I had a problem with THE EDUCATION OF CHARLIE BANKS right off the bat, namely that it was directed by Fred Durst. Why the heck should I want to waste my time watching some lame flick by the frontman for Limp Bizkit? Fortunately, though, this feeling began to fade as soon as it became clear that the guy knows what he's doing behind the camera. His direction is sharp, unobtrusive, and efficient. He gets style points for coming up with an impressive shot now and then, such as the long take in the party scene early on. And he doesn't make his camera guys dance around like they have to pee really bad. So, Durst is good--no problem there.

After a brief New York prologue in which nerdy Charlie Banks (Jesse Eisenberg) secretly rats to the cops on neighborhood tough guy Mick Leary (Jason Ritter) for almost killing a couple of guys at a party, we get transported to a nice ivy-covered university campus somewhere in Rhode Island. It's here that Charlie and his childhood buddy Danny (Chris Marquette) are going about their lives as studious dorm mates, when suddenly Mick shows up looking for a place to lay low for a few days.

Charlie, worried that this brawny, unstable mook might smell a rat, finds Mick's presence even more unpleasant when he starts moving in on the girl of his dreams, Mary (Eva Amurri), and she responds to Mick's bad-boy charms. Making things worse is the fact that Mick hates rich kids, and of course Charlie and Danny have just started hanging out with the poster boy for the idle rich, Leo (Sebastian Stan), who thinks it's fun to spend 200 grand on a small yacht so that they can all play pirates.

Thus, we wait on pins and needles for this volatile situation to erupt into shocking and needless violence, which, of course, it eventually does, just as Charlie and Mary very obviously foreshadow while discussing "The Great Gatsby." Until then, we observe Mick interacting with these normal college kids and try to understand what makes Mick tick. We know he's had a rough upbringing--"no father, sketchy mother" as the police describe it--and that he's got a serious anger management problem. When we first see him back in New York he's admired by the other guys and fawned over by the girls, but only for his ability to cripple anyone who crosses him.

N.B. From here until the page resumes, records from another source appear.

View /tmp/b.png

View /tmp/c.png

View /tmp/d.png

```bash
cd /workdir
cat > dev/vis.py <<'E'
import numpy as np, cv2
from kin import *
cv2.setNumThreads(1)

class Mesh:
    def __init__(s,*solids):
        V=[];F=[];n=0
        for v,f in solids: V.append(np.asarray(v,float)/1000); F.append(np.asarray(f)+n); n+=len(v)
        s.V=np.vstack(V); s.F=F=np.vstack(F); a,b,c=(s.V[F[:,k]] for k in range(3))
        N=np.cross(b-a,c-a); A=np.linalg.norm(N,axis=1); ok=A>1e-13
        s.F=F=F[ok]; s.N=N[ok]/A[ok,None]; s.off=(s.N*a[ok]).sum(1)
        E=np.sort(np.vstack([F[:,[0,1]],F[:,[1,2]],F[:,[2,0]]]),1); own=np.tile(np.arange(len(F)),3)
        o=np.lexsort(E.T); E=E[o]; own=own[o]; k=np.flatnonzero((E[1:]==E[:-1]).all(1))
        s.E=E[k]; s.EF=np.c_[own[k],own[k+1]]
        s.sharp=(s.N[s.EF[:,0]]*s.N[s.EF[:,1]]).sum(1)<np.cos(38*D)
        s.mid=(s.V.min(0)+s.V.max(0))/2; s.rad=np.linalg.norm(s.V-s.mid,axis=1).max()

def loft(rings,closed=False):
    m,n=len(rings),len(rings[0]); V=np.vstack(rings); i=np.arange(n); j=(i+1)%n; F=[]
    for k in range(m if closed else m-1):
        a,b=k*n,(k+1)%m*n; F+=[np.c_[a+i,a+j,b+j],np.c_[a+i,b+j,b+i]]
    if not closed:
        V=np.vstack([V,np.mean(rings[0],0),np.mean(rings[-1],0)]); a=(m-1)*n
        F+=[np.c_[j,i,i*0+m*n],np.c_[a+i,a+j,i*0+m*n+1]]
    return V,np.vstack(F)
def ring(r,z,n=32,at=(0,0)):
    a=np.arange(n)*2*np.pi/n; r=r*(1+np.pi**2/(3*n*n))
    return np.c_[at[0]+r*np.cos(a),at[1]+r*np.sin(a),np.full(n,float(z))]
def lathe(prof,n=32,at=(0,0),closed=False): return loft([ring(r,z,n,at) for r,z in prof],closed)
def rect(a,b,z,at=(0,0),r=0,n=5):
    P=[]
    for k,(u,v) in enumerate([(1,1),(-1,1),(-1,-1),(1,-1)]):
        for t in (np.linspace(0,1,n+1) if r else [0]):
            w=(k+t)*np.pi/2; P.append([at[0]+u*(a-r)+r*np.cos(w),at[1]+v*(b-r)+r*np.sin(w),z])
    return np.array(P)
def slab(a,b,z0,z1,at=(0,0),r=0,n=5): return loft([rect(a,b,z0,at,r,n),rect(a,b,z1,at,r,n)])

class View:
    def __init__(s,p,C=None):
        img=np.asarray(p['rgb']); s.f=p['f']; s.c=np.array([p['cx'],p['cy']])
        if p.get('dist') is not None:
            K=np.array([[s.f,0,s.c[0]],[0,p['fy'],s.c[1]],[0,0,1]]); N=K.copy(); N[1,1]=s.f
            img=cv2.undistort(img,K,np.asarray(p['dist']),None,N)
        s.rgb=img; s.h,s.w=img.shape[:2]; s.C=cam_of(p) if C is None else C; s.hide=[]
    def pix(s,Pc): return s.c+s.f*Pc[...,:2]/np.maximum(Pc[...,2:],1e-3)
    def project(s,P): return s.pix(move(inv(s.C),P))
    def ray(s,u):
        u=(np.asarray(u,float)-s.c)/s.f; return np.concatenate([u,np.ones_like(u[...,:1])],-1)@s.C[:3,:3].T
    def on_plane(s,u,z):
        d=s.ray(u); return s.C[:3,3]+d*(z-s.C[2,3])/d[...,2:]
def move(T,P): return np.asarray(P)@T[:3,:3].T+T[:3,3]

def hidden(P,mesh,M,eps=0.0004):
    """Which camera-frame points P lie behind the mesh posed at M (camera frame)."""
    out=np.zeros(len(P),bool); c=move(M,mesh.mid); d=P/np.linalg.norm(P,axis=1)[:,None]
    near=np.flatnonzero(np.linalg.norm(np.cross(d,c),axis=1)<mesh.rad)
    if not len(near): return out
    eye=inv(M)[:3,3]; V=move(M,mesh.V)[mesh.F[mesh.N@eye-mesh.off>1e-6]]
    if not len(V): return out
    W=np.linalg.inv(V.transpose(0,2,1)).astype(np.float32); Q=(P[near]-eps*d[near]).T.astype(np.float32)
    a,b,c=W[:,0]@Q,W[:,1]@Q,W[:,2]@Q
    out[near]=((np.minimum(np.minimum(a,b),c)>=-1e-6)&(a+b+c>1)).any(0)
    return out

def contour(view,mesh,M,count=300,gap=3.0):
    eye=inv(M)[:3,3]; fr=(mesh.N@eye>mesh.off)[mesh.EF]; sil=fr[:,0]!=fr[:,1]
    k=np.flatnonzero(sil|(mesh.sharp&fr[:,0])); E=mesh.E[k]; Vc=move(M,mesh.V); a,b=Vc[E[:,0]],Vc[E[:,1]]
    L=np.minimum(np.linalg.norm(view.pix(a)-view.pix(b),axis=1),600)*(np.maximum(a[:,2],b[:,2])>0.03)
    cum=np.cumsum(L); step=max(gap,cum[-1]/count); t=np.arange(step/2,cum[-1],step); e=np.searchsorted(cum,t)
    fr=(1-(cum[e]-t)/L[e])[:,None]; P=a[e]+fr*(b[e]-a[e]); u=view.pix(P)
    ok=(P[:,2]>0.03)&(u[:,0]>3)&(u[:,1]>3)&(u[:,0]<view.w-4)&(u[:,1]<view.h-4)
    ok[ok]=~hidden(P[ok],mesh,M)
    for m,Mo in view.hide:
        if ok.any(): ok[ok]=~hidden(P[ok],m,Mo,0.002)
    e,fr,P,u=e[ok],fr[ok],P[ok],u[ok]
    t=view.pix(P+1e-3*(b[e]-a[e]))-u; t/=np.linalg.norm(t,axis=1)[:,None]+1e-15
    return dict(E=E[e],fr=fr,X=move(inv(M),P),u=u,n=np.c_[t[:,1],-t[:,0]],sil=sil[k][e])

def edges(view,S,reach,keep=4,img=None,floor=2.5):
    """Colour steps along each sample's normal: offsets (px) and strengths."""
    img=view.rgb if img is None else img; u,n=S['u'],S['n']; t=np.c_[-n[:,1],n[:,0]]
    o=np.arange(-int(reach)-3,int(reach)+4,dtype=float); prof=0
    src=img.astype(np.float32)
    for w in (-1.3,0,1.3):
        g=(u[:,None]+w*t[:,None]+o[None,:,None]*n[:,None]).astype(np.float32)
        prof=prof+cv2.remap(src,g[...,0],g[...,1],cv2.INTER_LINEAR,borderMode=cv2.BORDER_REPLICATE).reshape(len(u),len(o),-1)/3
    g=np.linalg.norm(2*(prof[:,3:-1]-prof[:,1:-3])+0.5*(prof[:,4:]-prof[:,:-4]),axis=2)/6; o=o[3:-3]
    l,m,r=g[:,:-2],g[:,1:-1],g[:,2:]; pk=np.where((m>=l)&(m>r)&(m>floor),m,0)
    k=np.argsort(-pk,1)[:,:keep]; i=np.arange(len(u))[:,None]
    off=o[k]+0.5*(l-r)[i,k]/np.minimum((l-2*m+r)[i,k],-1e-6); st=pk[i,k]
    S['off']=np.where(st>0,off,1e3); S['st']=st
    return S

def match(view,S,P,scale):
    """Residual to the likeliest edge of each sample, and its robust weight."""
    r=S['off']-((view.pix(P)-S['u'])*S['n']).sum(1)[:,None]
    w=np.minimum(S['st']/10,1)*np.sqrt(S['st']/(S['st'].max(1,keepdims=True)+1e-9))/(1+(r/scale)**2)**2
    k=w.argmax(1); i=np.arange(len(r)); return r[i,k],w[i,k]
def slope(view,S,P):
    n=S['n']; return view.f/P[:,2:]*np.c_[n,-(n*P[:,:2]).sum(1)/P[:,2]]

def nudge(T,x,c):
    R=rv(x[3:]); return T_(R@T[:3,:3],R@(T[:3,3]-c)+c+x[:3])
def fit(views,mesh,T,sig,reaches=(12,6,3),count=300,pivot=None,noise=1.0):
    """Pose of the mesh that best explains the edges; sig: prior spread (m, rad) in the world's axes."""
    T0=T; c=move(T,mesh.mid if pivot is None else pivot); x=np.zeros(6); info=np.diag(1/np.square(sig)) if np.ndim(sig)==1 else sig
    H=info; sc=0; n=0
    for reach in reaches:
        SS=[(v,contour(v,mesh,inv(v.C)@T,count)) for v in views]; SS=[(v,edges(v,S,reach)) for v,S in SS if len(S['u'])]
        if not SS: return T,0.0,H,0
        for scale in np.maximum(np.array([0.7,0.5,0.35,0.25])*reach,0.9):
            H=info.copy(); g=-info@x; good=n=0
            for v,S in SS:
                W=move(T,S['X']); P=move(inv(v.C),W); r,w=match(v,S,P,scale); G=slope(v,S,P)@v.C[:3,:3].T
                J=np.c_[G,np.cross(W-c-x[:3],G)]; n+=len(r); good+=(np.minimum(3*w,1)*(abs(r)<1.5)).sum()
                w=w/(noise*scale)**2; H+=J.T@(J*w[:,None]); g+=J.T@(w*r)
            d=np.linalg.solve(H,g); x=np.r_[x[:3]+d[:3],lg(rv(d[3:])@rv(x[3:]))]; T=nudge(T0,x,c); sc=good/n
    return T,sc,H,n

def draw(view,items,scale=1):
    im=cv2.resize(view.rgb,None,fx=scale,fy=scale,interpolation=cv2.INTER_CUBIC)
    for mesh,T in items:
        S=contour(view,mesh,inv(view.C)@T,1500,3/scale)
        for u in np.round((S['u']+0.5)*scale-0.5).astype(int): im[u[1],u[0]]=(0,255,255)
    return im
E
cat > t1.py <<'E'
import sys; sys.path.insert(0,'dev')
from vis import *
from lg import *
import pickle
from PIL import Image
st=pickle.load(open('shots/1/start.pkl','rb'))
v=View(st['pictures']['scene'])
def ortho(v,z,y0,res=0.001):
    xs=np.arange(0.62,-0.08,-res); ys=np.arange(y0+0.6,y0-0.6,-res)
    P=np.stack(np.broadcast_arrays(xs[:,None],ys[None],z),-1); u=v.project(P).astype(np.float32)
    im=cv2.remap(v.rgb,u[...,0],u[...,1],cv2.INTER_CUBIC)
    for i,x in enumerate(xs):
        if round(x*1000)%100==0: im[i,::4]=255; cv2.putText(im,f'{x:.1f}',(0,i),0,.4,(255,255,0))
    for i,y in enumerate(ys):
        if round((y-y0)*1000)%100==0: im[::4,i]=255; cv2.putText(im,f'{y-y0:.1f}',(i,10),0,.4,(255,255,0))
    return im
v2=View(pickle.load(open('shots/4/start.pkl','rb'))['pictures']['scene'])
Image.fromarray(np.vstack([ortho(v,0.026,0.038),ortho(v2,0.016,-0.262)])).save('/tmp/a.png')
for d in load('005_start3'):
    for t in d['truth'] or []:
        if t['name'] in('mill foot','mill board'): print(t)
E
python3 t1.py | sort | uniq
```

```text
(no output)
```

The sad thing is, he can be a pretty charming guy when he isn't enraged. Not only does he seem to yearn to fit in with Charlie's wealthy, intelligent friends, but he apparently wants to be friends with normal, nerdy Charlie. During all of this, though, he's like a wolf palling around with a flock of sheep, and Charlie knows it as well as we do.

Jason Ritter wisely plays Mick without the standard tough-guy act, which makes the character a lot more interesting and unpredictable. The movie takes place in the 70s and 80s, and the first time we see him he looks more like he just stepped off the disco floor than out of an alleyway. Later he adopts the preppy look after Leo gives him some of his old clothes. Ritter is good at conveying Mick's hair-trigger demeanor and keeping us on edge every time a drunken Leo gets too annoying or a romantic encounter with Mary starts to get too physical. Jesse Eisenberg, who reminds me a little of a young Mike Kellin, is also very good as Charlie, and the rest of the cast does a great job with their characters as well.

The DVD from Anchor Bay Entertainment is 1.78: 1 anamorphic widescreen with 5.1 and 2.0 Dolby Digital sound. Subtitles are available in both English for the hearing-impaired and Spanish. There's an interview featurette, "Conversations Behind 'The Education of Charlie Banks'", and a commentary track featuring Durst and Ritter, which is interesting although they sometimes have a little trouble articulating what they want to say.

Much of the movie is about Mick's efforts to be a part of this group of people for whom he also feels a deep-seated resentment. It's sad that under different circumstances, he might very well have been a bright college student with a future instead of a blunt instrument with a bad attitude. Charlie's education, thanks to Mick, is a tortured process of dealing with complex emotions and relationships, and doing the right thing despite grave risks. THE EDUCATION OF CHARLIE BANKS is a mature work that bodes well for everyone involved--especially Fred Durst, who doesn't just have to be that guy from Limp Bizkit anymore.